Obviously, these bills will vary by household. The important thing is to know your baseline number.

If you aren’t sure you’ve included everything in your budget, check out this post – 85+ Home Budget Categories. It is really important to make sure you’ve included all of your potential expenses or you’ll never be able to successfuly budget.

This amount shouldn’t include any random extras like clothing, dining out – you know the typical budget busters.

Your number one goal with a variable income budget is to make sure that you can cover your basic expenses each month.

Once you know your basic bills it is time to start adding back in the extras you typically include in your regular budget.

Variable Income Budget: Prioritize your wants

I call my wants my secondary needs. These are the extra’s that are important, but that can be paid last or skipped in a low-income month.

The trick with the extras is to prioritize them based on current needs.

For example, your secondary budget items would include expenses like the following:

  • Clothing
  • Movies/entertainment
  • Kid Expenses
  • School expenses
  • Dining out
  • Extra savings
  • Vacations
  • Large purchases
  • Home decorating

Once I have my secondary budget done I prioritize my spending.

I literally go down the list and rate the items based on my current need.

Right now, I’m not buying any clothing. People keep giving me maternity stuff and I’d rather save my money for some new clothing once the baby comes.

If school is starting next month then you will most likely need additional funds for school registration, clothing and all the other miscellaneous expenses that pop up with each school year.

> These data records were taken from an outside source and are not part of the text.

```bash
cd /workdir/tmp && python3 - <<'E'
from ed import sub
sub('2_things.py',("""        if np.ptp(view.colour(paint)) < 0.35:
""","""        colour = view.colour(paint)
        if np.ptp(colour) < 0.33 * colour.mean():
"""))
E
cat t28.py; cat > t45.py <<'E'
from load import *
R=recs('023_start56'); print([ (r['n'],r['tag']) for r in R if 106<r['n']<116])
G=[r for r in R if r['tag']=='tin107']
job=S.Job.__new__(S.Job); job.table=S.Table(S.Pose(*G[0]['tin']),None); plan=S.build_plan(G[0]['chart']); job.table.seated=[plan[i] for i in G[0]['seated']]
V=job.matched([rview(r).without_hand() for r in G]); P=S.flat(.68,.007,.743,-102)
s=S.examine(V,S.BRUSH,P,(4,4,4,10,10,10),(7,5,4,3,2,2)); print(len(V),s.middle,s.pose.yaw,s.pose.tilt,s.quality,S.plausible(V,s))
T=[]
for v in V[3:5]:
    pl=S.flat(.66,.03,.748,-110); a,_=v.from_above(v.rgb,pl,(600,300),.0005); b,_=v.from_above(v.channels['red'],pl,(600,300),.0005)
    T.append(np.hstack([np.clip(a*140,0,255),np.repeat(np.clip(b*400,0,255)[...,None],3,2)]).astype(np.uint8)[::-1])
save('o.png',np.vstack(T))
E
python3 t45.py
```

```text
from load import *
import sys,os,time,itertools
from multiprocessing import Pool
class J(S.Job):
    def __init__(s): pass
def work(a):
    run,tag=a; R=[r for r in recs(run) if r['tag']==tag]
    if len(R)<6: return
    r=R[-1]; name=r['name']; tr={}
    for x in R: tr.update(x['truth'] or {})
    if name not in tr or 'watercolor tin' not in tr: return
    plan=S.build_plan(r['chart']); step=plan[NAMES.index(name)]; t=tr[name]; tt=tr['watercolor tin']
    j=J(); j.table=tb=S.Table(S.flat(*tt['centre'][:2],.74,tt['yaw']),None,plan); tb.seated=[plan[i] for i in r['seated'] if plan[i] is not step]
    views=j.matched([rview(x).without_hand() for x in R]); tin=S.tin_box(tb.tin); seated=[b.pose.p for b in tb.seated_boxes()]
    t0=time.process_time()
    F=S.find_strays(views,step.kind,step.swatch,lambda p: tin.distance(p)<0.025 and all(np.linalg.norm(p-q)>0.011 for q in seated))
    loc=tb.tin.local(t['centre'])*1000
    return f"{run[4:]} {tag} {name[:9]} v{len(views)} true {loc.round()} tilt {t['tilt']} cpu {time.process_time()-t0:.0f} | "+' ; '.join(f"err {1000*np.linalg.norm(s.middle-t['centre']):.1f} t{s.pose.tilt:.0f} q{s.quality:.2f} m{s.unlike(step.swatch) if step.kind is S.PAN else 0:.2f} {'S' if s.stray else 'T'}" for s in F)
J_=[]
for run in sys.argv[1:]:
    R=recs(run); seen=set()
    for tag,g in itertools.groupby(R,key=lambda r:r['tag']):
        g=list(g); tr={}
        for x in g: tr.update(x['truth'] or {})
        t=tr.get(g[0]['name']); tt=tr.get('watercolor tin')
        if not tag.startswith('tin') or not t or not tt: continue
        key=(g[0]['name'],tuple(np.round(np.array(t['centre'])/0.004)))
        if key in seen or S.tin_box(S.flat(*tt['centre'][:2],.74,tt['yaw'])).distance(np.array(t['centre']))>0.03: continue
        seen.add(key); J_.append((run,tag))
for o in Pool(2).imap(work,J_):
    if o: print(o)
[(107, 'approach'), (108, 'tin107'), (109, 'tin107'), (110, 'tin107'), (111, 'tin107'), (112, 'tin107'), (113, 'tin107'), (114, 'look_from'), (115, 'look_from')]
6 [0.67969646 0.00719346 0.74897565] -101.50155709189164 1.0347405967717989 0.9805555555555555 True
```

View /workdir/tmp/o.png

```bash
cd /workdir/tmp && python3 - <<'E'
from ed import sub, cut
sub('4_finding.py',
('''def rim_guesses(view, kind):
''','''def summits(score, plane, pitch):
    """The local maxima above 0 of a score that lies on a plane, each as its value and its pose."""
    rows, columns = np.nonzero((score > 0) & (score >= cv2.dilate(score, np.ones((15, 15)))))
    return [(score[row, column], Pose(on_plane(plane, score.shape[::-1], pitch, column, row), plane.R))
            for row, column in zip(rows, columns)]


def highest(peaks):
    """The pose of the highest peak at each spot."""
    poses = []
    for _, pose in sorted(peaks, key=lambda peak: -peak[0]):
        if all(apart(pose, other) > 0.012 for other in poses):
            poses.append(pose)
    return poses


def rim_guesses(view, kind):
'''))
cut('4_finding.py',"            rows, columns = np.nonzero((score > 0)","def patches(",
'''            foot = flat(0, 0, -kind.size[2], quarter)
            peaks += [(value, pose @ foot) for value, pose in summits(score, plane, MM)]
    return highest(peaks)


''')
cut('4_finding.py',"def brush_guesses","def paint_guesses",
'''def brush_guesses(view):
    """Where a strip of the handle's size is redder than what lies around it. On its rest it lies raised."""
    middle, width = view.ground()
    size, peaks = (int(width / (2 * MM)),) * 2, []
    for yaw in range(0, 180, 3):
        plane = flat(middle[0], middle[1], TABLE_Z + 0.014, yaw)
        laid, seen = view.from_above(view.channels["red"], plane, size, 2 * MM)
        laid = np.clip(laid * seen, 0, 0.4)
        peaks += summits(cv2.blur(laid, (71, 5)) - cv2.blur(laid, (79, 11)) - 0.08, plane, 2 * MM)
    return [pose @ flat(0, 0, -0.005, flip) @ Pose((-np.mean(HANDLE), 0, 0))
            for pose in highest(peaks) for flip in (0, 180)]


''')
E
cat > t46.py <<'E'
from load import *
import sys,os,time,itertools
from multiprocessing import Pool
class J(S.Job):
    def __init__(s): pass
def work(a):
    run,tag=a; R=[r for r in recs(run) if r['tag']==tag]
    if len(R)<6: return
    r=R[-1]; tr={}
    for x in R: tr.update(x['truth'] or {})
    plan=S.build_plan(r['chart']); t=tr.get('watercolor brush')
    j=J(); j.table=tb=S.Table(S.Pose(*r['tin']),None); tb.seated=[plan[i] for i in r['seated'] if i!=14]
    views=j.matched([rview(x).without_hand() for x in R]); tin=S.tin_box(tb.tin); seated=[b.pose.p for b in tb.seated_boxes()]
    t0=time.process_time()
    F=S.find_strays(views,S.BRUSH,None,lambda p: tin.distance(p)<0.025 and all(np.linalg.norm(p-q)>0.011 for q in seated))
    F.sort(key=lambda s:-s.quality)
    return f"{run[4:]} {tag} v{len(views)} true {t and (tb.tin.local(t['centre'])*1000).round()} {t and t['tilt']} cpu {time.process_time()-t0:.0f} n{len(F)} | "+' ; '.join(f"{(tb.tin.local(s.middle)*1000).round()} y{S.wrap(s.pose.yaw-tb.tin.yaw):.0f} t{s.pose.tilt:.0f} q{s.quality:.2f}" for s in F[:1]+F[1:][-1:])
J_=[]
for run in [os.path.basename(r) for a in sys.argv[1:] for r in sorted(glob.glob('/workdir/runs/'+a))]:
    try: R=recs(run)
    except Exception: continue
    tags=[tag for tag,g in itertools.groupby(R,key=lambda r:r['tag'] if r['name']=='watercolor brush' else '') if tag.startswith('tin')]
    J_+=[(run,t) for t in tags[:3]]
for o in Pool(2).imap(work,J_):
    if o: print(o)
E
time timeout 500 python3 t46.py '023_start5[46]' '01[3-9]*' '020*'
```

Your situation will change month to month.

With an irregular budget, it is critical that you do a full assessment of your estimated extra expenses at the beginning of each month.

For example, I know that two of our cars need to be registered in April. Registration will be at the top of my secondary spending list when it is time to do the April budget.

Helpful hints to make irregular budgeting easier:

1. Put aside savings of one month of your basic budget for really bad months.

This may not apply to everyone, but if you are 100% commission or at times have really, really bad months it makes a huge difference to have at least one month of your minimum costs set aside for emergencies.

I know that some people use their emergency fund to cushion blows like this, but is it really an emergency when you know it is going to happen 2-3 times a year?

This is something I recommend in addition to a fully funded emergency fund.

2. Redo your variable budget plan every single month.

I know this sounds like a bunch of extra work, but budgets rarely stay the same month over month – irregular budgets are even worse. You’ll find that even your basic number can change since you’ve included gas and food in the mix.

Your extra amounts will definitely change and you need to make sure you’ve factored in random stuff like car registration and other random expenses that don’t hit every month.

3. Watch for small budget leaks that will get you into trouble.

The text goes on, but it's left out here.